Ce poêle planté au milieu de la pièce est comme le coeur de cette maison. On y insère toute la journée l’unique combustible que l’on trouve ici : les bouses de yak séchées, de l’année dernière. Ce poêle aux aires mystique permet à cette maison d’être un lieu de vie. Alors que dehors, le froid glacial a profité de la nuit pour gagner du terrain, formant à la base des petites fenêtres – à l’intérieur de la maison – un bon centimètre de glace.
Ces petites fenêtres, au nombre de 4 pour toute la maison, je les aime bien. Elles apportent de la lumière, mais surtout, elles me donnent tous les matins un nouveau dessin abstrait à contempler.
Pendant que Hundiz – la plus jeune de la famille – crie, hurle et joue à mettre ses mains sur les vitres givrés pour y laisser la trace de sa main, je songe doucement à m’extirper de mon duvet, bien trop chaud pour en sortir tout de suite.

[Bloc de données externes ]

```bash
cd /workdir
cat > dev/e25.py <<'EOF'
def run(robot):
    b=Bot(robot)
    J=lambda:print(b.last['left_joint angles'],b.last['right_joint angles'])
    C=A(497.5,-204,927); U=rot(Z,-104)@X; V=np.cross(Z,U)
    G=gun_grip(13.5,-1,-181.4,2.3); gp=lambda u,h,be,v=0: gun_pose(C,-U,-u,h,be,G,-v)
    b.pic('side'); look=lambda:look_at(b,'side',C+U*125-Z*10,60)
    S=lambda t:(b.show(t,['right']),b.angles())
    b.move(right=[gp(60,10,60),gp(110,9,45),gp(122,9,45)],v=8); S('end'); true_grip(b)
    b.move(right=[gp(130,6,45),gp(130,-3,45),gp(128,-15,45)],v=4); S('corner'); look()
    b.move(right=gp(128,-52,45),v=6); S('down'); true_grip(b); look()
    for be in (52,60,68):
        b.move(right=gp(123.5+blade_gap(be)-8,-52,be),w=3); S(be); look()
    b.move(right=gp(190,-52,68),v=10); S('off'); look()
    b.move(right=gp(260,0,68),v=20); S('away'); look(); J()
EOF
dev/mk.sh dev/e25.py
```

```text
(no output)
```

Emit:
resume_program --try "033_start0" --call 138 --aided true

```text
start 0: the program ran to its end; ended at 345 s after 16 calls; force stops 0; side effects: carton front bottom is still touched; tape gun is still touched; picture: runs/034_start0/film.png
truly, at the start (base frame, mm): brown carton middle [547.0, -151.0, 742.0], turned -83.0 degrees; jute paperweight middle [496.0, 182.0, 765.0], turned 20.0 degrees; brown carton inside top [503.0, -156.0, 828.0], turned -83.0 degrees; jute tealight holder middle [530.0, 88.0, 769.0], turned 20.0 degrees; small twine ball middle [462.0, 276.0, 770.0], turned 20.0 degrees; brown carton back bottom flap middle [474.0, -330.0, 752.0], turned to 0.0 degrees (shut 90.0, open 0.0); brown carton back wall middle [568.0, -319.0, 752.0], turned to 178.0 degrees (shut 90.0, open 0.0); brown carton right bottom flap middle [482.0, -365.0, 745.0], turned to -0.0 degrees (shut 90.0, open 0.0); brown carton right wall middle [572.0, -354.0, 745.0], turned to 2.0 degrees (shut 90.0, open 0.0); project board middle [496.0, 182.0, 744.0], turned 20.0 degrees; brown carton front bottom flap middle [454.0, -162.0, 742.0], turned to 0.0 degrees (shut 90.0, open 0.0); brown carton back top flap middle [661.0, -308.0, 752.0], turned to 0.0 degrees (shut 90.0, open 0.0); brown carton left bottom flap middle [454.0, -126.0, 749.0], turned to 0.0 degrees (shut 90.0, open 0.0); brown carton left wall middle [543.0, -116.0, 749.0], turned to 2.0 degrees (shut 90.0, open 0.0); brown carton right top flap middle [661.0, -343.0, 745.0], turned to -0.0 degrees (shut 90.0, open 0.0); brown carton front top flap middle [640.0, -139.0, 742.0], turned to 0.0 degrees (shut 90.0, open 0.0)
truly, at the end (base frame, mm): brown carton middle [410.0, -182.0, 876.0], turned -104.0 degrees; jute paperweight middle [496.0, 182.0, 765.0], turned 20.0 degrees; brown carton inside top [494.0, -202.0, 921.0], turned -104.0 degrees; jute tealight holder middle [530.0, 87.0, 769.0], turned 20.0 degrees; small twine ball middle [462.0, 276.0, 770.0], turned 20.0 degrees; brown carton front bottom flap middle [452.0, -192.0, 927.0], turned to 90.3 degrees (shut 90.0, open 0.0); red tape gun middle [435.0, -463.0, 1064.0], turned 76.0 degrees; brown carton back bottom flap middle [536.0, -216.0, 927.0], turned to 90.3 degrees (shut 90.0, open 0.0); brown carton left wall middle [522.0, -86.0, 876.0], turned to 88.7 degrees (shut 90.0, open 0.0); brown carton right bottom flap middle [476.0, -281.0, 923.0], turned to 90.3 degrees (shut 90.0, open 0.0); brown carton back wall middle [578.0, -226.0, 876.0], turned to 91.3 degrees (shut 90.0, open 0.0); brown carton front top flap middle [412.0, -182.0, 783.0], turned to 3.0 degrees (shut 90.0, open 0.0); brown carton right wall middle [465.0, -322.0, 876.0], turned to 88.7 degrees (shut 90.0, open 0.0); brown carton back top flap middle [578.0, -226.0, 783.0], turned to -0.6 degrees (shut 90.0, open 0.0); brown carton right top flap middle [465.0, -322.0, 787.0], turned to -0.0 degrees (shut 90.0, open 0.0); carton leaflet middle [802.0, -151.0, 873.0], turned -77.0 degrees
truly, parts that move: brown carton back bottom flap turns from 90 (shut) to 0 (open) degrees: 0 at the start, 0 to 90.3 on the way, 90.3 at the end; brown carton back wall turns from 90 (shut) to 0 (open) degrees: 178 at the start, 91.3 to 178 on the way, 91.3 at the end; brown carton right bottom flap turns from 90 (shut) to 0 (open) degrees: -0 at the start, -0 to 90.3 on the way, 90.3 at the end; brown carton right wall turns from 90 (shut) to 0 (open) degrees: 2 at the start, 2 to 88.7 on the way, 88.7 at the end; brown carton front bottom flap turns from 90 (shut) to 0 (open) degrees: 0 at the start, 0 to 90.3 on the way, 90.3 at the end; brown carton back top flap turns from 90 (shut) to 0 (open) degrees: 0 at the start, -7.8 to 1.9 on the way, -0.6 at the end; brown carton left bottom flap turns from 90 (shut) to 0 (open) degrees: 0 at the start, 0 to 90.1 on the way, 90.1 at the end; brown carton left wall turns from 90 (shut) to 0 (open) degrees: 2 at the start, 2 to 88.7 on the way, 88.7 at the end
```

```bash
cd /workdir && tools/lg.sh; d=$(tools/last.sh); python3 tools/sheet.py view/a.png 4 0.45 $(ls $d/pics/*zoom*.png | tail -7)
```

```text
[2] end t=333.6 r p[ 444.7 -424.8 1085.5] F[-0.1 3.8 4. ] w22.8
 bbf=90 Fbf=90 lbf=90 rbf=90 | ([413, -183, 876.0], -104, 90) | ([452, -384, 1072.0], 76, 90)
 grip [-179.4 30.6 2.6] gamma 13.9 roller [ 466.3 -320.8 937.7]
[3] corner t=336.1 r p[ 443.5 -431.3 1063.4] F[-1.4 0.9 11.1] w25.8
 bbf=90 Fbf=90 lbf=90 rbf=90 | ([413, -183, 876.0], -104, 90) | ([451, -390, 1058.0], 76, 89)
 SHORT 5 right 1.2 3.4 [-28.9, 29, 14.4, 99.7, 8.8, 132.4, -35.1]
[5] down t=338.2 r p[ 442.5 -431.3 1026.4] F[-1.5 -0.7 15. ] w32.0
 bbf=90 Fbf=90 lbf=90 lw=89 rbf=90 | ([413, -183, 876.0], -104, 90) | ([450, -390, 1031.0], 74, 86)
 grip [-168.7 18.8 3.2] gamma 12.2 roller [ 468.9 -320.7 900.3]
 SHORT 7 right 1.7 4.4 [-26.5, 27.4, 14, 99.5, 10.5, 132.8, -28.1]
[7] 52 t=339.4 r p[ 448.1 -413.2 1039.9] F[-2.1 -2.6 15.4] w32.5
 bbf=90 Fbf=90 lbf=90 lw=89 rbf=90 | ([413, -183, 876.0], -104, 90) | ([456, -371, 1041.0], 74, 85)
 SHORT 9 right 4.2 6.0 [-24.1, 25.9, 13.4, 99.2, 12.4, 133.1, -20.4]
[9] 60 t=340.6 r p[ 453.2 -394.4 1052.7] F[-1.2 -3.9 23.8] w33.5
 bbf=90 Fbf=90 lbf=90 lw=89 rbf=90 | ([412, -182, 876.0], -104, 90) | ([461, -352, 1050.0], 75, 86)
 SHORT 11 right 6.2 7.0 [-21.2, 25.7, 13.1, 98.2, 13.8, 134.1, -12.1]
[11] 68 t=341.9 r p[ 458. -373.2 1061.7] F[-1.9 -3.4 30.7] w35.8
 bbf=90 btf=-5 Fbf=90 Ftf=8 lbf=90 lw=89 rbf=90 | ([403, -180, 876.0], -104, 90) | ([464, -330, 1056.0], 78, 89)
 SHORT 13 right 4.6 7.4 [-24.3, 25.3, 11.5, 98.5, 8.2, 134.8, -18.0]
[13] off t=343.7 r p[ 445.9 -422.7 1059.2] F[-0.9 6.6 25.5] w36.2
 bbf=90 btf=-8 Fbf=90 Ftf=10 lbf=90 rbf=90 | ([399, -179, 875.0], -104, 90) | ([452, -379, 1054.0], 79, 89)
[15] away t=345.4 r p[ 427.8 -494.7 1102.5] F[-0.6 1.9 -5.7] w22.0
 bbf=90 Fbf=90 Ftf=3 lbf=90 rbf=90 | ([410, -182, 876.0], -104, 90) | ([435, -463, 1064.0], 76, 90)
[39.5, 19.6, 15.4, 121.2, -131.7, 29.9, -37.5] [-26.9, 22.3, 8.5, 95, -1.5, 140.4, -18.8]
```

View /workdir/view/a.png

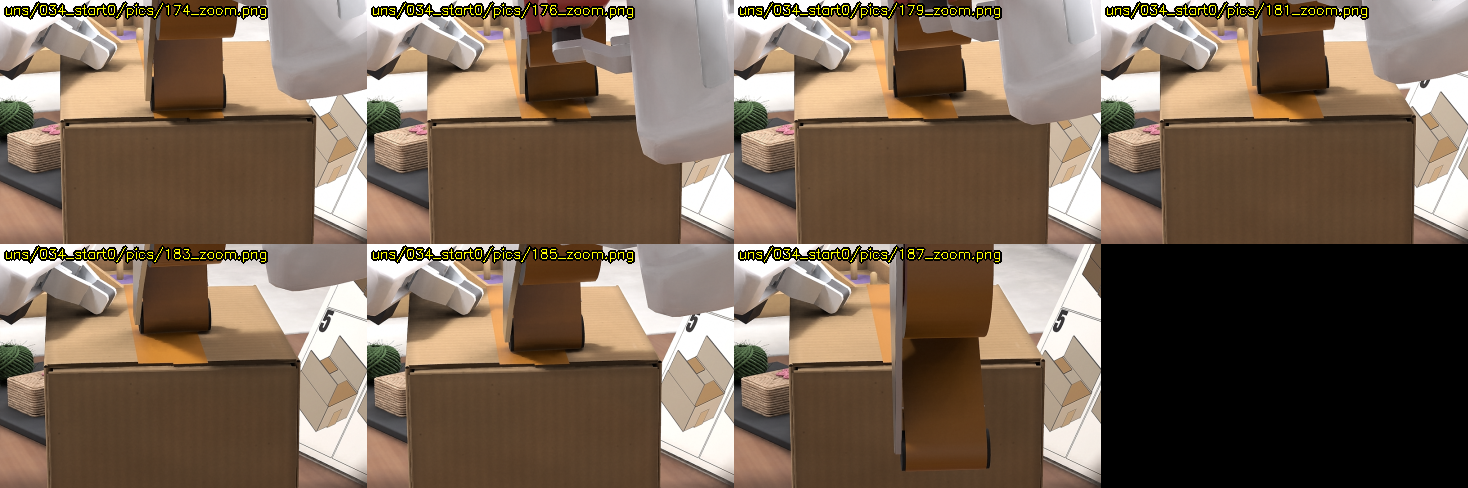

C’est un de ces matins, comme tous les autres ici, où rien ne vous oblige à sortir « maintenant » de la douceur de la nuit, 10 minutes de plus ne feront de mal à personne. Voyant toute la famille déjà debout, je me force à ouvrir la fermeture éclaire, qui laissera inévitablement rentrer ce petit frisson saisissant. Pas si mauvais que ça le petit frisson, car c’est lui qui m’oblige à m’habiller des quelques couches de vêtements qui ne quitteront pas ma peau de la journée.
Je me lève et rejoins tout le monde autour de la table familiale, pour y boire un thé au lait brûlant et manger de petits cailloux.
Ça, c’est ce qu’ils appellent du fromage. Moi j’appelle ça des petits cailloux. Ça a la couleur d’un silex, ça a la forme d’un silex, ça a la solidité d’un silex, seul peut être le goût diffère ? Je me pose cette question car sincèrement je n’ai jamais goûté de silex.
Ce fromage est tellement dur, que même eux le laissent tremper dans leur thé pour réussir à y grignoter de petits morceaux.
Je me console avec leurs petits morceaux de pain fris, sur lesquels je mets un peu de beurre de yak. Ce que j’aime avec le beurre maison, c’est que dans chaque famille il a un gout différent, celui-ci est très légèrement salé avec une pointe d’acidité.
On termine de s’habiller, j’enfile mes 2 ou 3 paires de gant puis l’indispensable bonnet ou chapeau de fourrure. Le soleil est levé, il est 8h37, l’heure parfaite pour aller sortir les moutons, pendant que la mère – comme tous les matins – trait les yak devant la maison.